Sur la façade d’un bâtiment conventuel d’Ambronay, dans l’Ain, deux danseurs proposent un spectacle d’un type nouveau qui bouleverse les repères des spectateurs.
Depuis une dizaine d’années, l’abbaye médiévale d’Ambronay, dans l’Ain, connue pour son festival de musiques anciennes et baroques, n’a pas d’égal pour découvrir et apprécier son patrimoine : tournées musicales avec spectacles vivants, créations théâtrales, visites « folles »… Sur ces Journées européennes du patrimoine 2023 les 16 et 17 septembre, c’est l’un des bâtiments qui accueille les visiteurs, l’imposante et majestueuse Tour des Archives, qu’on ne verra pas de la même manière. Sa façade principale devient le terrain de jeu de deux danseuses suspendues.
Une vingtaine de mètres en toute verticalité
Vestige le plus reconnaissable de l’ancien château construit par les comtes de Savoie entre 1310 et 1312 pour faire face aux guerres delphino-savoyardes, la Tour des Archives perd donc un peu de son austérité le week-end. La pierre blanche caressée par le soleil accueille les silhouettes bleues mouvantes des danseuses – Séverine Bennevault Caton et Violaine Garros – qui, partant du haut de la tour, se déplacent, accrochées à des cordes ou des élastiques, sur une vingtaine de mètres en toute verticalité jusqu’à le glacis, partie inférieure évasée de l’édifice.

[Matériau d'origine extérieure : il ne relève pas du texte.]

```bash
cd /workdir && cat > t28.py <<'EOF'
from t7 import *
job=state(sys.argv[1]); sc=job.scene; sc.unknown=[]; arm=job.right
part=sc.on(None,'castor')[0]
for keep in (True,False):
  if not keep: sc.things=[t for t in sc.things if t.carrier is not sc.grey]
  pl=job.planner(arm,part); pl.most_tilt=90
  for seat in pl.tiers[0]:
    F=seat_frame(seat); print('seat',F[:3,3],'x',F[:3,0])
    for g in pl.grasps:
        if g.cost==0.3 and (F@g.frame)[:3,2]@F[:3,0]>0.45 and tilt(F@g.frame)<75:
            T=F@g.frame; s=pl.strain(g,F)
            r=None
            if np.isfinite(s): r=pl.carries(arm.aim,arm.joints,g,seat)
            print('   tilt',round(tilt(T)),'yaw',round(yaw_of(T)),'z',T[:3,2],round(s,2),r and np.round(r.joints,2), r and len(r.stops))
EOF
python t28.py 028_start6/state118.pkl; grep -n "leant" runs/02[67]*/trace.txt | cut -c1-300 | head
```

Les deux corps, positionnés perpendiculairement à la façade, se lancent dans une danse coordonnée, ici un saut, là une pirouette, là encore un pas de géant qui semble ignorer la gravité. Ils se croisent, se rapprochent ou s’éloignent au gré des mouvements d’une tarentelle ou d’un air baroque italien joué au pied de la tour par l’ensemble Chiome d’oro de Pierre-Louis Rétat. L’instant magique laisse sans voix les amateurs de belles pierres et soudain spectateurs d’un spectacle hors du temps et hors sol.
Des monuments perturbés
« La danse suspendue bouleverse tous les repères du public », explique la chorégraphe Séverine Bennevault Caton, fondatrice de la compagnie A fleur d’airs, à l’origine du spectacle. Et voilà ce qui l’intéresse : « Cela fait ressentir au public des choses qu’il ne peut normalement pas ressentir. En réalité, comme beaucoup de chorégraphes, je cherche à enrichir la gamme émotionnelle des gens. » Et «la voltige, le saut, le rebond » y contribuer.
Mais si le spectateur a la sensation que les danseurs évoluent en apesanteur, c’est en réalité l’inverse qui se produit pour les artistes qui voient eux-mêmes leur environnement spatial perturbé. « Nous sommes complètement confrontés à la gravité et, en inclinant tout à 90°, nous sommes toujours dans une lutte musculaire pour donner l’illusion que nous marchons sur un mur comme lorsque nous marchons sur le sol ».
A la fois très technique et infiniment poétique, le spectacle n’est évidemment pas une improvisation. Formée au Conservatoire National Supérieur de Danse de Paris (CNSMDP) mais évoluant dans la danse suspendue depuis une quinzaine d’années, Séverine Bennevault Caton a appris à écrire ses performances rapidement, car le temps est souvent limité. « J’écris le spectacle à partir de la façade, parce qu’elle peut me donner des idées et des contraintes, et à partir de la musique qui inspire les mouvements et m’oblige à suivre une séquence technique de l’agrès par laquelle passer ».
A sa manière, le spectacle de danse entre ciel et terre aura fait parler les pierres autant que la musique pendant la période du festival, et enchanté un public littéralement chamboulé.